Tuesday, November 28, 2006

My definition of liberalism, Part 1

This is the first part of future discussions regarding my definition of liberalism. Today: tuition vouchers.

A discussion over the Thanksgiving weekend got me thinking about what it means to me to be a liberal. But first, here's my comments on this in my Weekend Wrap-up of 11-12-2006. I also want to note the response by JB. His whole reply is worth noting (and I encourage you to read it), but I am posting this passage in particular, because it's related to my response afterwards:

"Now that we are in such an affluent nation, the vast majority of people are content with the status quo, leaving the democratic party with only the most extreme forms of social change to glom onto.Think of it. The last major social issue for the democratic party was the environment. The republicans saw the environmentalists as radicals. Now that we have so much social change in that area, it has become the status quo, stripping the democratic party of that issue. What are they left with? What social change can they pursue?"

Thing is, I think that there's plenty for the Democrats to pursue in our current day and age that would still be in line with their tradition of "helping the little guy".

There's the injustices in the educational systems - specifically the public ones. Families that can't afford private schools or religiously based schools are pretty much stuck with what the public schools offer, and since all things religious have been driven away from public schools, the students are left with a questionable secular curriculum that more encourages "feelings" rather than education. In other words, the "little guys" in this scenario are the students, and the "oppressive establishment" are the school systems and the teachers unions that won't allow changes or challenges that threaten their hold on their power.

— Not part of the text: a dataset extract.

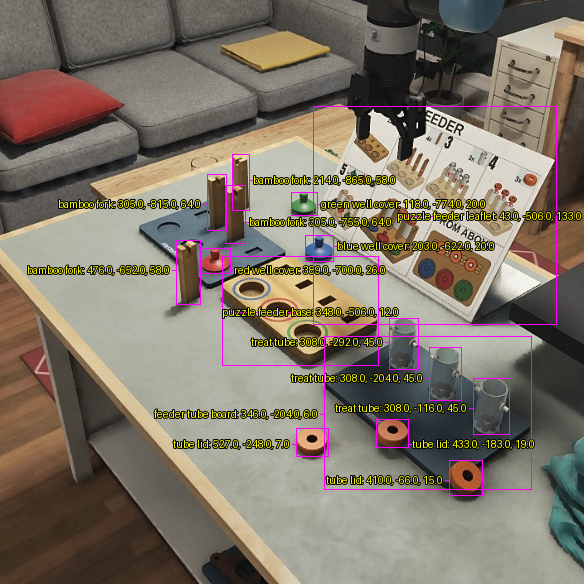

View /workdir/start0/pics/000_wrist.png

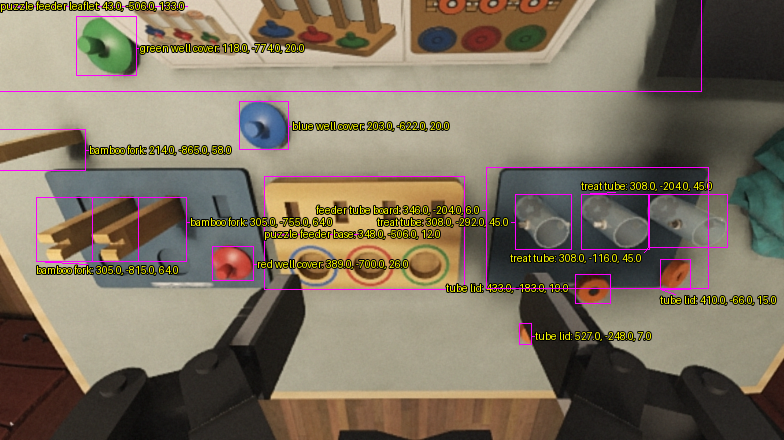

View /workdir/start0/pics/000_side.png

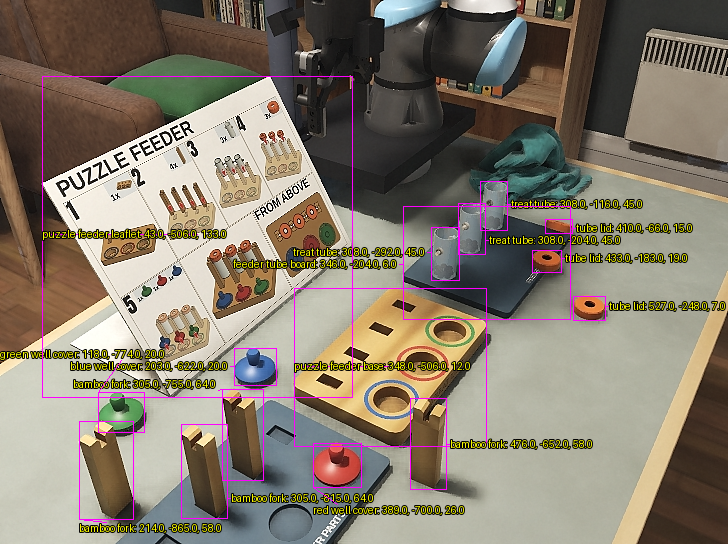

One way to help these "little guys" is to allow for tuition vouchers so that students can have "the right to choose" what schools they might attend. However, teachers' unions are vehemently opposed to them, this despite that it could actually help public schools in the long run. So basically, the "right to choose" applies only to legalized abortion.

I grew up in a poor, single-parent family. My mother scrimped, saved, and sacrificed so that my brother and I can go to a Catholic school. And as far as Catholic schools go, this was a pretty poor (as in: low funding) school, but it was all that my mother could afford. However, my brother and I benefited enormously. He went on to get a scholarship to a Catholic high school, and then another scholarship to go to college. I also went on to college, and even went on to get a Master's degree. So our experiences demonstrates that even if you start out poor, you can rise above it. I also know that my mother would have gladly taken a tuition voucher had they been available back then.

But none of us could have done it without a lot of help. All three of us had a support group that we relied on time and time again, and for which came through time and time again. My mother and her two sons were one family, but we also had the support of an extended family of grandparents, aunts, uncles, and cousins. This same group still meets three times a year for family gatherings. Beyond the extended family were other, more distant relatives as well as neighbors and the surrounding local community.

We each knew each other, and we helped each other out in times of need. It was because of that support group that, during our whole youth, my brother and I never felt "poor", even though technically that's what we were. It was also during this time that I grew up around the "village" concept of everyone helping each other - which, back then, was basically the Democratic ideal in a nutshell.

Somewhere along the way, however, the Democrats' "village" ideal got lost and was replaced with the current "village idiots" concept of the extremism that JB mentioned in his reply. Instead of helping "the little guy", Democrats now serve the more extreme left wing special interest groups. Instead of supporting the tuition voucher concept to help students in poor families to get a decent education, they instead back teachers' unions because these unions donate to their party. In other words, it ain't just in the GOP that money buys politicians.

Instead of seeing that the voucher system can help public schools to keep to their church/state separatism, the Dems instead are insistent in making it much harder for the poor families to go to other schools if the local public schools are failing to educate their children. It appears that keeping on the good side of teachers' unions takes a much greater precedence than seeing that our nation's children get the best education possible. This is an injustice that the old Democratic party wouldn't have tolerated, much less facilitated. It would have sickened the old Democratic party to be an enabler to an oppressive power structure.

To me, being truly liberal would mean finding the best means possible to educate all children, regardless of the income of the families that they come from. Instead, being liberal today means that you support an intolerant and closed-minded establishment such as teachers' unions because they donate to party coffers. Maybe I'm old fashioned, but that's not what being liberal was supposed to mean.